Um dia o Lenhador muito exausto do trabalho e muito cansado desses comentários ao chegar em casa viu a Raposa sorrindo como sempre e sua boca totalmente ensanguentada...
O Lenhador suou frio e sem pensar duas vezes acertou o machado na cabeça da raposa...Ao entrar no quarto desesperado, encontrou seu filho no berço dormindo tranquilamente e ao lado do berço uma cobra morta...

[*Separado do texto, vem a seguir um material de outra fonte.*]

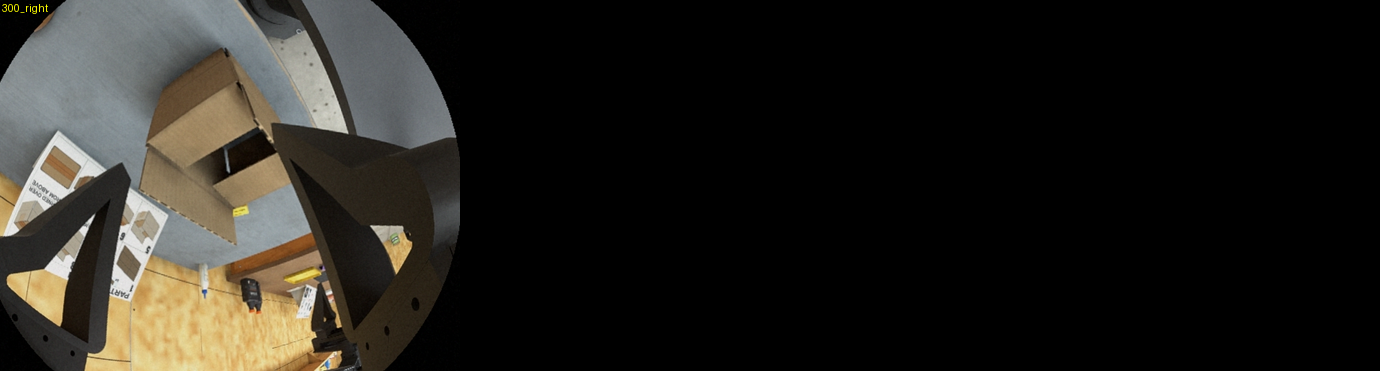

O Lenhador enterrou o Machado e a Raposa juntos.
Moral da 
Reflexão:                                                                                                                                   Quase sempre, aquele que não é digno de confiança, ou sente inveja, a fim de interesse próprio, abre contenda, semeia a discórdia e as dúvidas  quanto a integridade moral de outro(a), que por um motivo ou outro, julgam estar ali atravacando o caminho, na dramaturgia de Shakespeare, seriam os " Iagos" da vida, pois, infelizmente sempre haverá um "Otelo", para entrar no jogo da manipulação e do poder, movido pela desconfiança e medo.◑︿◐,  cegos pela podridão e hipocrisia dos "Iagos" e " sem distinguir os verdadeiros e sentimentos de lealdade, das "Desdêmonas", "Cássios" que cruzam nossos caminhos,  talvez, por ser incapaz de diferenciar o joio do trigo ou por medo de situações passadas.
Antes de tomar decisões que julgamos corretas, embasadas na opinião de terceiros, mesmo, que sejam, pessoas de longa convivência, devemos seguir nosso próprio coração e friamente analisar quais são as verdadeiras intenções que levam o fulano, ciclano e beltrano, a  aconselharmos a desistir de tais feitos ou pessoas.
"Não acreditem em tudo que voce vê, em tudo que voce ouve,  nem que um mestre vos diga, seja voce próprio a tirar suas conclusões ( Sidarta Gautama).
"Se você confia em alguém, não importa o que os outros pensem a respeito, siga sempre o seu coração e não se deixe influenciar...E principalmente não tome decisões precipitadas", que podem ser tardias depois, nos causando profundo arrependimento, quando os coniventes e omissos, as "Emílias" da vida, abrirem o véu da ilusão e escancarar a verdade, pode ser que já não tenhamos mais tempo, para reparar nossos erros e injustiças."

Para quem nunca leu  sobre Otelo de Shakespeare ou assistiu o filme, Trata-se de um valente mouro, vencedor de grandes batalhas, das quais sempre gozou de prestígio, reconhecimento e fama entre os conceituados do Reino, e que além destas virtudes  conquistou o amor da bela Desdêmona. 
Cássio, um amigo fiel e leal, tanto nas batalhas quanto na vida pessoal, que promovido por Otelo,  despertou em Iago, toda  o sentimento de ira, inveja, ganância e desprezo, por ter sido preterido no cargo, que comunado com outro, arma um diabólico plano, atingindo Otelo,  em cheio, em  sua vulnerabilidade: - a insegurança e o ciume doentio que nutre por sua bela mulher, e  através de Emília, criada do casal e mulher de Iago, consegue, colocar seu plano em prática, culminando com uma verdadeira e triste tragédia, destruindo as pessoas, mas, no fim, a verdade sobrevive, porém tardia demais.